Based on our survey work and analysis, we project that the percentage of people doing most of their shopping on Black Friday and Cyber Monday may decrease this year by as much as four percentage points over last year. This really isn’t that surprising. Several major retailers including Home Depot, Ikea, and Office Depot have announced they will be closed on Thanksgiving to give their employees time with their families. And others, including REI, will be closing their stores on Black Friday itself. Consumers, once almost frantic to get in on exclusive Black Friday discounts, now feel more confident that significant discounts will be available throughout the holiday period.

Higher Spending to Benefit Select Categories
Our research indicates that about a third of consumers believe they will be spending more total dollars this year. But that increased spending will largely benefit categories such as electronics, where high demand items tend to carry larger price tags — those $900 iPhones, for example — as well as higher ticket “must have” goods in general.

We found the median price respondents expect to pay (including taxes and discounts) for their highest value item has increased by 52% since 2015. In other words, consumers will be spending more dollars but purchasing fewer items.
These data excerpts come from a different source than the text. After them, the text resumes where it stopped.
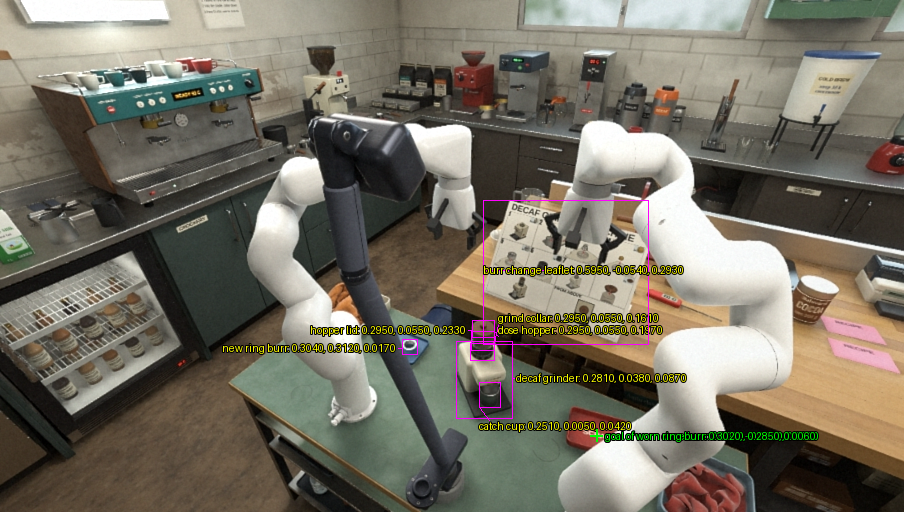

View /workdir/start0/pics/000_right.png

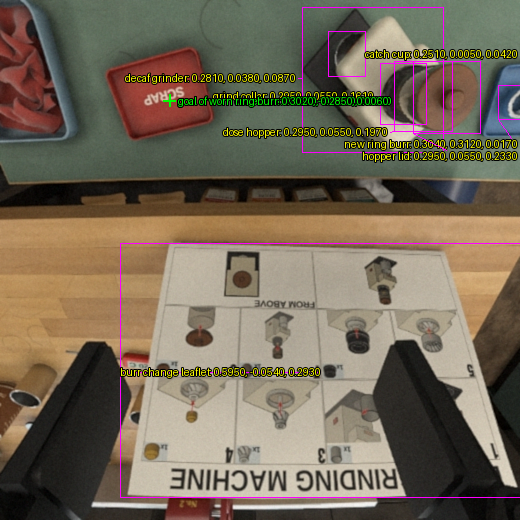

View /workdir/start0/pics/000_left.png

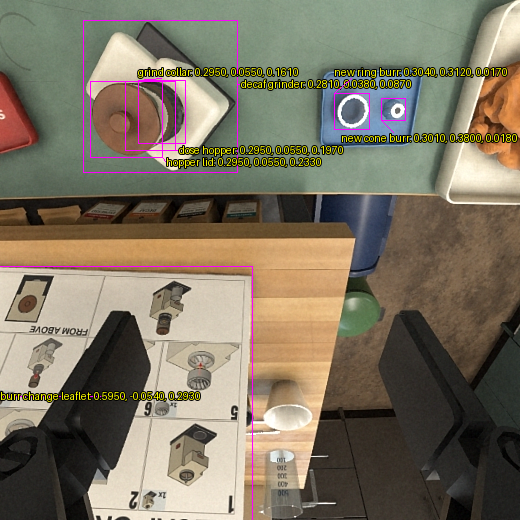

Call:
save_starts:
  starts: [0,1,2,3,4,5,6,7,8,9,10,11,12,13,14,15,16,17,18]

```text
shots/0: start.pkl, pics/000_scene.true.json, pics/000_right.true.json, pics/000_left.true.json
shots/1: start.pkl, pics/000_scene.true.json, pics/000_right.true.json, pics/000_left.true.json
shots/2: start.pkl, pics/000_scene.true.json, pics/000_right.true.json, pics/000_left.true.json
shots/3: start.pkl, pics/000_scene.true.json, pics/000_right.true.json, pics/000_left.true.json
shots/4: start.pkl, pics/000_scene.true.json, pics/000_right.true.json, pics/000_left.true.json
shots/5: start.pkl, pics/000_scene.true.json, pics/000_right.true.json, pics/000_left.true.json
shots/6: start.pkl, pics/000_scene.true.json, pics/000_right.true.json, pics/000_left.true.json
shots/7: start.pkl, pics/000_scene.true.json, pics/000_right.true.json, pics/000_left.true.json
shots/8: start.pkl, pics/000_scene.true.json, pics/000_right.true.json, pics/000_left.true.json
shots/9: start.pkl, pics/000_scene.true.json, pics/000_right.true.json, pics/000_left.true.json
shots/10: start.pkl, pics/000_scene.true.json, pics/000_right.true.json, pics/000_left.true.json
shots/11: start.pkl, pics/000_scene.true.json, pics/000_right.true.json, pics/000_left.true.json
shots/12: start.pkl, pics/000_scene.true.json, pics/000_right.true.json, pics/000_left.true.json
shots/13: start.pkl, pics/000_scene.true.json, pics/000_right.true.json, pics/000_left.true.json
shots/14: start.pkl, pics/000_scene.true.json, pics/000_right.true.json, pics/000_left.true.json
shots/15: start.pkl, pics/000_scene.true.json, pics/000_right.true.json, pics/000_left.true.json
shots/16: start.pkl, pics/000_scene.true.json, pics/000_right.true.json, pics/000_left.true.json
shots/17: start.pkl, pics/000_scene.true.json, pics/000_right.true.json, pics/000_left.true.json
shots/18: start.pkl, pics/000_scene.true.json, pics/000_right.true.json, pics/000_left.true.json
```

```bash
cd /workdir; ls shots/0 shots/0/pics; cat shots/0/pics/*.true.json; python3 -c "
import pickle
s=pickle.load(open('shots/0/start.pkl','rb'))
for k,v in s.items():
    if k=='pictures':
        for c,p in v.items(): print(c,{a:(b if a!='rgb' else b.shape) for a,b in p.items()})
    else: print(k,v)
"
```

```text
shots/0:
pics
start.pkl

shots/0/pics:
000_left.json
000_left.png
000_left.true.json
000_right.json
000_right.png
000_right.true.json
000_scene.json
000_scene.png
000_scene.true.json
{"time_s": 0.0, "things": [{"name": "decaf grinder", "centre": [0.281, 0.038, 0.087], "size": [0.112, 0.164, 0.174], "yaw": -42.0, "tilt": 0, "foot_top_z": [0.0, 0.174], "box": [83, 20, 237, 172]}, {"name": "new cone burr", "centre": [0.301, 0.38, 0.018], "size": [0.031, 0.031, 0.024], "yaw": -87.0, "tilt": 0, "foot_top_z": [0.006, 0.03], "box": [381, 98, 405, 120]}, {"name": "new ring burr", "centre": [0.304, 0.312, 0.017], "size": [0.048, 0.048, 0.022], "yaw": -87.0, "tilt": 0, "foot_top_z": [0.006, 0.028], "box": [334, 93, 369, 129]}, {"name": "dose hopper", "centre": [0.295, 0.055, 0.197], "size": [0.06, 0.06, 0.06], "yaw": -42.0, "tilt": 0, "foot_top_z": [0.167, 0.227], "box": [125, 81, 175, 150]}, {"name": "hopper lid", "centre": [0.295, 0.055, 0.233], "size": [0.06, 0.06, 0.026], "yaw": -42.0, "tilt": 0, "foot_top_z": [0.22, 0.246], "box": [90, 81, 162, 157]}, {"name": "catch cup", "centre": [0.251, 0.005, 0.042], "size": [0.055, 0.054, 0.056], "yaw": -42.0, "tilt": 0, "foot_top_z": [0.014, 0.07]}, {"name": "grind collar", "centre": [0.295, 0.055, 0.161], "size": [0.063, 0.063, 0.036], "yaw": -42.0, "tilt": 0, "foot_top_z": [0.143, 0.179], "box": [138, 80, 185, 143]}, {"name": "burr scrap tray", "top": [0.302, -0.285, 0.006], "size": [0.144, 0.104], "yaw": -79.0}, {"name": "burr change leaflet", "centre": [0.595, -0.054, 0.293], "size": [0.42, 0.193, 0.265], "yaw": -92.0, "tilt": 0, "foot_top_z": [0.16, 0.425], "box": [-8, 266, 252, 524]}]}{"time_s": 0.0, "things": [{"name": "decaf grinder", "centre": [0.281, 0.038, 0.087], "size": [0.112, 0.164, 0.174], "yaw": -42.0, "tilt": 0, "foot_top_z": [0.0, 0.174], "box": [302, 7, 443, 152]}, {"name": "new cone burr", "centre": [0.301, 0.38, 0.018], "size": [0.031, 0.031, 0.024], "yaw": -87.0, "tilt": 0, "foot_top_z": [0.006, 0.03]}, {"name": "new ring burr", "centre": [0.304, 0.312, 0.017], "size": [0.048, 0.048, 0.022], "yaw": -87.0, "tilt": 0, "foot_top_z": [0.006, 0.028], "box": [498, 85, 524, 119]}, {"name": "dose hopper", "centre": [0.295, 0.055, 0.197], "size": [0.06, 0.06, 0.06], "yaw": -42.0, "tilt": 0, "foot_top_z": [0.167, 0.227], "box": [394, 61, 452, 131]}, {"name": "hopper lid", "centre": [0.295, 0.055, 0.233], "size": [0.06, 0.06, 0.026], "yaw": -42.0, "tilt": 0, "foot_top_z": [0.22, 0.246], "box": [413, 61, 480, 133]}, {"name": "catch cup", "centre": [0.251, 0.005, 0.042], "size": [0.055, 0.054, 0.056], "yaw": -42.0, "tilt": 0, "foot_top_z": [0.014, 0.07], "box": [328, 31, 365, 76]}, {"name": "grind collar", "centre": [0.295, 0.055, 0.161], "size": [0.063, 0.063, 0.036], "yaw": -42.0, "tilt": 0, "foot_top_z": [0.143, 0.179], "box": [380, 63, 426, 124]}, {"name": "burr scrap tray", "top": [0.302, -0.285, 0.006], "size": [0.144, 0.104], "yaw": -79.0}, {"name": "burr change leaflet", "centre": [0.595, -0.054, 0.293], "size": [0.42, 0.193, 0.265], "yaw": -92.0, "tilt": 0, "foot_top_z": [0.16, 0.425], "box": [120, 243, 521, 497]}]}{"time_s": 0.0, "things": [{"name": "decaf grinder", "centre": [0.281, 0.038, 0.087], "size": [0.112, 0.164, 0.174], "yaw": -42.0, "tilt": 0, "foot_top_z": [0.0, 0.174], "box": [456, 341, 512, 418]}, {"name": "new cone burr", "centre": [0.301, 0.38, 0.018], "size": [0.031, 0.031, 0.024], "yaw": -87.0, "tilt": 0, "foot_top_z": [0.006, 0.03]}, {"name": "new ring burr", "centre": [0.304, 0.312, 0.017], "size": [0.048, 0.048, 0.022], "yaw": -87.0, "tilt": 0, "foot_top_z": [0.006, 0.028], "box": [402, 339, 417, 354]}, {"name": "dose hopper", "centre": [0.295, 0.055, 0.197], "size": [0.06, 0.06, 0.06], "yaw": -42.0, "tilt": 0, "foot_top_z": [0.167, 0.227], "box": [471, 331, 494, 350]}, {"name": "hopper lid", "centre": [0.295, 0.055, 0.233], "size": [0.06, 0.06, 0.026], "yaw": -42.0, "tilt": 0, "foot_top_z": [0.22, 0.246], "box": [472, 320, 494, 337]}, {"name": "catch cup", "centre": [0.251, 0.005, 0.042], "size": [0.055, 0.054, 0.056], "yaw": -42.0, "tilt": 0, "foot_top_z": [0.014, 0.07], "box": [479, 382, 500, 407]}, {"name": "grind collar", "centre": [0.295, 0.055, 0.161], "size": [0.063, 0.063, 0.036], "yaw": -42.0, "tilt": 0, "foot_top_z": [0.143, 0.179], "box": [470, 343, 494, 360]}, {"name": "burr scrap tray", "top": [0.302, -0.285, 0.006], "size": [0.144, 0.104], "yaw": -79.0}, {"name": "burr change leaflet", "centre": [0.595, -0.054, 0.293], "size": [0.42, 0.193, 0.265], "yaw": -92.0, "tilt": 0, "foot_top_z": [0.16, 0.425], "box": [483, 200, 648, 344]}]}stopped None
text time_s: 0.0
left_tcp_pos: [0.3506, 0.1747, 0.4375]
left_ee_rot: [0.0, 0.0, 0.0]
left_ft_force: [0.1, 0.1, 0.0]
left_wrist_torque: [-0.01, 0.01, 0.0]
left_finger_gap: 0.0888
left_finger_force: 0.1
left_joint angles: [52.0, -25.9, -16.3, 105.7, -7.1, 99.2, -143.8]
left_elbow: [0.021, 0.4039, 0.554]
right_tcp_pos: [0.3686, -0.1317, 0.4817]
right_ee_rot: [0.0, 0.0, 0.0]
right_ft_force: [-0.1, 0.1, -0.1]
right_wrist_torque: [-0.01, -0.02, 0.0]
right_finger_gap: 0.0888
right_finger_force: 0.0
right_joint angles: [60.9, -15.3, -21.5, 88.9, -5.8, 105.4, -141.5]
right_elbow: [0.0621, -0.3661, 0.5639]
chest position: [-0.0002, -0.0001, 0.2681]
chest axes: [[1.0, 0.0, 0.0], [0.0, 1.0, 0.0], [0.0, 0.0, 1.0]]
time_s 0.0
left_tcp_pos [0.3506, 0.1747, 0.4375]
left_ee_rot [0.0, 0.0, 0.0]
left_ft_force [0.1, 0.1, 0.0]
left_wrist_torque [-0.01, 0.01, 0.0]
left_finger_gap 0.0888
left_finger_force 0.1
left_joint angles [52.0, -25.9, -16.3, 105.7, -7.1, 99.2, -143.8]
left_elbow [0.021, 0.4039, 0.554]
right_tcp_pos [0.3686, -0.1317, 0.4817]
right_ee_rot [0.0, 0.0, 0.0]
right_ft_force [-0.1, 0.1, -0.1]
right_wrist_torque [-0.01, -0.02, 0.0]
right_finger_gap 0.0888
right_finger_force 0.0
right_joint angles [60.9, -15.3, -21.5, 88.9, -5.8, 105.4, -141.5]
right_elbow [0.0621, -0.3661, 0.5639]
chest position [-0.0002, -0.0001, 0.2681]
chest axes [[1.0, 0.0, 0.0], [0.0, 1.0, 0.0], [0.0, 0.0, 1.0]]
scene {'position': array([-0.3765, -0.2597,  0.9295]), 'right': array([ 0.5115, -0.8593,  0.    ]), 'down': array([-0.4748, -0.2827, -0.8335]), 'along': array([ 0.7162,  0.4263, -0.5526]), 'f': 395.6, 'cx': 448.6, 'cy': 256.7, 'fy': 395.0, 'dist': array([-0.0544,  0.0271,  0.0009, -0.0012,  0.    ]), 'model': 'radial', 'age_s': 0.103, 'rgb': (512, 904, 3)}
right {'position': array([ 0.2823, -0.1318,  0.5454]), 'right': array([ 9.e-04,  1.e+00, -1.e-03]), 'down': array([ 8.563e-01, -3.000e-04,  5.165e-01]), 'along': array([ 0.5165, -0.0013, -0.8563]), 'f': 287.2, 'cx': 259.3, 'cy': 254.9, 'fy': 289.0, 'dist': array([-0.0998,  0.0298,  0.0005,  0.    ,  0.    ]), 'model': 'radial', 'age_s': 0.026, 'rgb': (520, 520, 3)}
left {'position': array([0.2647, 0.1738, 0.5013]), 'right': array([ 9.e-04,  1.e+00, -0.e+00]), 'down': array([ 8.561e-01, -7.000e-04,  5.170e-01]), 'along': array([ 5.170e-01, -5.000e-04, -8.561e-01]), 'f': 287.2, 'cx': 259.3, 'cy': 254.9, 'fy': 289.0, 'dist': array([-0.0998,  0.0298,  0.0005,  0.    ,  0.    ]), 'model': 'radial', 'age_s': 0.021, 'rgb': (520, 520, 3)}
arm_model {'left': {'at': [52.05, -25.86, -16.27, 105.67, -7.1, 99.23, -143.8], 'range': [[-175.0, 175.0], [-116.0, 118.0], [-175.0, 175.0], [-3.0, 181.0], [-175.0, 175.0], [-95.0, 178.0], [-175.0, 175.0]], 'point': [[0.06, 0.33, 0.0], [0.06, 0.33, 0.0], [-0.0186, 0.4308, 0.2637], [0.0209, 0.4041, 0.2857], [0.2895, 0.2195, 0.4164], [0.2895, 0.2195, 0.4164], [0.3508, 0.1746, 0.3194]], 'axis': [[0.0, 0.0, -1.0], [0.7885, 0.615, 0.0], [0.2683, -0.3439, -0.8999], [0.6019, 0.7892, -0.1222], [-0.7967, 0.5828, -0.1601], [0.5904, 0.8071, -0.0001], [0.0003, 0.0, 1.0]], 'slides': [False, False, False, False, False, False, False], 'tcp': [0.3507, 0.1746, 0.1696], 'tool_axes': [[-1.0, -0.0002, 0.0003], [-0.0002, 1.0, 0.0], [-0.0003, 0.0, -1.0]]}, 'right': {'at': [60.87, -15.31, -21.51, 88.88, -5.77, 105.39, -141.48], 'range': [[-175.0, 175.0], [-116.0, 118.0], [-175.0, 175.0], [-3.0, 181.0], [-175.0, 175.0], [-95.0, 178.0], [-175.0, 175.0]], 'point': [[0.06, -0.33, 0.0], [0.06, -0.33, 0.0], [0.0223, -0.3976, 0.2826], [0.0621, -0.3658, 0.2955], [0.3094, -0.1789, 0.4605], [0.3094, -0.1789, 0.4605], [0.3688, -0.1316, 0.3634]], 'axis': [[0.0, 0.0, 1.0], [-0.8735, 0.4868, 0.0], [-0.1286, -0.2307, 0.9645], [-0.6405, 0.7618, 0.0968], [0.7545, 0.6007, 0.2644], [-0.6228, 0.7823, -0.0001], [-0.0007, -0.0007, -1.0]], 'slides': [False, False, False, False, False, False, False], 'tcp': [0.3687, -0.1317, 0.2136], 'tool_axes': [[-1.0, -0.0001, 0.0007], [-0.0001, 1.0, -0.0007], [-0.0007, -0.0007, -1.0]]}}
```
Demand for key items will be high, triggering early promotional battles and punishing those retailers who go out-of-stock on those items and/or have reordering issues. Since this year’s projections favor high-end electronics, which are brand- and model-specific, we expect to see online sales once again gain ground on physical stores.

E-commerce sales are expected to rise by 16.6% this holiday and 10% of responding shoppers rated mobile, tablet, or click-and-collect as the most important channel, a 7% increase from 2016.

So, things will be good, but not for all categories, all channels, or even all geographies. This year’s holiday period is one rising tide that will not, in fact, float all boats. While overall, 2017 holiday sales will go down as a modest success, many physical stores will show year-over-year declines.